Although it opens with the line "All that goes before forget", this dense prose work from Beckett's Residua echoes many of his other texts. "When the pen stops I go on," the female narrator says, reminding us of "I'll go on" from his novel trilogy. A woman describes days, years, spent with an old man, a sexual relationship that began when she was a child - another of Beckett's odd, unforgettable, couplings. The two of them walk and munch flowers, gloved hands touching, measuring miles and words per day. Written as a text to be read, rather than to be performed as a dramatic monologue, it's flatly narrated by Ally Ni Chiarain, as if she has learned it by rote and is reciting it without comprehension. Gare St Lazare has proven to be an impressive exponent of Beckett in the past but this seems a disappointing, even pointless exercise.

Helen Meany

Winter's Discontent ***

Andrew's Lane Studio

Backstage, in his dressing room, the scenery of Robert Winter's life in the theatre comes crashing down around him. And, in the performance anxiety of William Zappa's one-man play for Alinta Productions, life's challenge is simply to remember one's lines.

Winter is an incorrigible ham, and Zappa seems quite comfortable in the role. "I want speeches," his monologue implores, railing against contemporary drama, contemporary music, the sell-out sham of voiceovers.

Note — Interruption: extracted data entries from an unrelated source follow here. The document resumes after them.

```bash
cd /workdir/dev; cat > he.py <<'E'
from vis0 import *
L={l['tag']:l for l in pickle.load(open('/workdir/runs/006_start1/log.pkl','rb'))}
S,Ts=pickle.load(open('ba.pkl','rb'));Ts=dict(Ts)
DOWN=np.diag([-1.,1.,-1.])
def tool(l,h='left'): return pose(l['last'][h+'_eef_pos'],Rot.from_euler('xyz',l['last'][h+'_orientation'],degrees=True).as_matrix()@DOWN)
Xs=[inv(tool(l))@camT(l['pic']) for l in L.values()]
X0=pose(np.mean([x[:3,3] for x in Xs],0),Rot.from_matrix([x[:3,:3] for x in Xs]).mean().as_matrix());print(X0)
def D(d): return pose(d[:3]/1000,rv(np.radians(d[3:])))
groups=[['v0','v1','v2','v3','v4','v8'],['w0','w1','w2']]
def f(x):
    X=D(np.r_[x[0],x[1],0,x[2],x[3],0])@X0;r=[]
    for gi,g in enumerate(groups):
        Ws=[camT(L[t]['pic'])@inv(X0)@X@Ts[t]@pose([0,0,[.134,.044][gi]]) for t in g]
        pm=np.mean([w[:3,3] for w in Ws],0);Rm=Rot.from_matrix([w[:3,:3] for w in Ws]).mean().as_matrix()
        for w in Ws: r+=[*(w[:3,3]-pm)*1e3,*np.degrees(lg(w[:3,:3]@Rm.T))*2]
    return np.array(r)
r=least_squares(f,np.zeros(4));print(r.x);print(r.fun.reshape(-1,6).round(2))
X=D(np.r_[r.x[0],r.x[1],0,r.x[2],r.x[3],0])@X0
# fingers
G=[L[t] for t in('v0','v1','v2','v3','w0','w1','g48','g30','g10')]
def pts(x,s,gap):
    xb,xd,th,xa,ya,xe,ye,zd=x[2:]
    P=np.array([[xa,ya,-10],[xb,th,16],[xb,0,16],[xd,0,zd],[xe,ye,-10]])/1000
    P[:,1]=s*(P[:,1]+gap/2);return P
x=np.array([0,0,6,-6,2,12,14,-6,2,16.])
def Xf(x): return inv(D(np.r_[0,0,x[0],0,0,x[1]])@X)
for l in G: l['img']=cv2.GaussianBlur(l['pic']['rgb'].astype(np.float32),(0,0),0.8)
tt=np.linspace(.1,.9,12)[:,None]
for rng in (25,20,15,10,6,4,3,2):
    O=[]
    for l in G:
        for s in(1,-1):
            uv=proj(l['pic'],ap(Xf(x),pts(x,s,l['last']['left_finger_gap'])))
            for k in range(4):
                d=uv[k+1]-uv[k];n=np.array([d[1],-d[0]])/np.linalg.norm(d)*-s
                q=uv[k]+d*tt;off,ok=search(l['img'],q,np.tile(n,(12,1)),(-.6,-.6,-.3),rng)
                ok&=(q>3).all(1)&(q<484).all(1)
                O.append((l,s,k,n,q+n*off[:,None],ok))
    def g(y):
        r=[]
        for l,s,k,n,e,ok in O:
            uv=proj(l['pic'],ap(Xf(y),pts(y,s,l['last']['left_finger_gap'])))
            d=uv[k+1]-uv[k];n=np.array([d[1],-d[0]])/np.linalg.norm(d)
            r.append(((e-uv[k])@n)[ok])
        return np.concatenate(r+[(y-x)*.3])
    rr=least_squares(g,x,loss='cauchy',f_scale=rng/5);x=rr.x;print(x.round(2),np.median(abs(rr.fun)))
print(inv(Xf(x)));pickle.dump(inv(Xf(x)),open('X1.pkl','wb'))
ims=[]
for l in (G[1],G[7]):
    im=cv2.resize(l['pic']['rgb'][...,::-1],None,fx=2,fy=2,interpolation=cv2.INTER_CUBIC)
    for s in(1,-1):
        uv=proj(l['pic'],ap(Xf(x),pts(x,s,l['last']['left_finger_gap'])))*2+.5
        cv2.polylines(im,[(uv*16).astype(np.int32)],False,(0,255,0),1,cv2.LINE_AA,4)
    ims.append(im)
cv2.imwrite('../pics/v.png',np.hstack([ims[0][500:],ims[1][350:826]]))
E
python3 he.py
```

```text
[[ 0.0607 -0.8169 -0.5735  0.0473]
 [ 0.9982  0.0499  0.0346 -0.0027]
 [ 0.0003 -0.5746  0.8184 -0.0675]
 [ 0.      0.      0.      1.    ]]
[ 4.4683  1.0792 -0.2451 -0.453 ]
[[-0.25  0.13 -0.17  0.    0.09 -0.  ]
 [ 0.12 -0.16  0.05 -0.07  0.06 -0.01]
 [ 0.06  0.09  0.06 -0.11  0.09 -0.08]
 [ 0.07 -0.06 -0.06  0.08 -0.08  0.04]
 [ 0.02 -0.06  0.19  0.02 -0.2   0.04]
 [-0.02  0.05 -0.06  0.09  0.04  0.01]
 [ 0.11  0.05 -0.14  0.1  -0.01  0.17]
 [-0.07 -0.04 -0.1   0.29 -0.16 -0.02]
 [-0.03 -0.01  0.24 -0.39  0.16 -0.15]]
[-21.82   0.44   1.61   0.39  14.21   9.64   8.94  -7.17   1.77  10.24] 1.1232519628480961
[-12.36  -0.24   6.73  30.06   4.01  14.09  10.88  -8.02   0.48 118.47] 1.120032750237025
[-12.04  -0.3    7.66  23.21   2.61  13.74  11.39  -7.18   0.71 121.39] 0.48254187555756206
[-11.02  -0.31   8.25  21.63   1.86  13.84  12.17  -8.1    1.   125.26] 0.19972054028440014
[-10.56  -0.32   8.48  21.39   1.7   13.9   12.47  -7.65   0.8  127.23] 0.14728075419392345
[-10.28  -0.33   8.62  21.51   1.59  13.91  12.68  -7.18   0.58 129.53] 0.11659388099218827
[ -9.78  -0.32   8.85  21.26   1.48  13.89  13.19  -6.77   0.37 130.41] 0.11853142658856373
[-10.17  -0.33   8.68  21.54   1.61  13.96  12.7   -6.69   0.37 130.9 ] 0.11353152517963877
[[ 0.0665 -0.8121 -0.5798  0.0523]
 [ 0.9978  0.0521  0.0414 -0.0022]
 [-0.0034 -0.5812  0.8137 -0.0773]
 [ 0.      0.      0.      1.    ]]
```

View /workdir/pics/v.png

There is something tragic about a poor player that struts and frets his hour upon the stage, and the impotence of life as a cipher. But this is no less a narcissistic cliché than Winter's off-putting meditation on self-pity. Directed by Maolíosa Stafford, Zappa's is nonetheless a commanding performance.

Peter Crawley

You Don't Feel It Here ****

Focus Theatre

In silence, a traffic light blinks through its colours on a darkened stage. Even before the performers make their entrance, Romania's Green Hours company presents this play from Lia Bugnar with a strikingly accomplished touch. When the characters appear - a young man and woman, thrown together in a narrow space over a Bucharest highway as they try to escape the stench that only they can "feel" - they are sparky, complex creations. This is a short piece, and theirs is a simple tale, told with tenderness and humour, and gracefully realised by the two actors, their slightly broken English only adding to the effect. The suggestion of something that smothers, in a city so recently beset by oppression, is wisely kept in the background; what matters is human connection, and this is movingly conveyed.

Belinda McKeon

Runs until Saturday, 1.10 p.m.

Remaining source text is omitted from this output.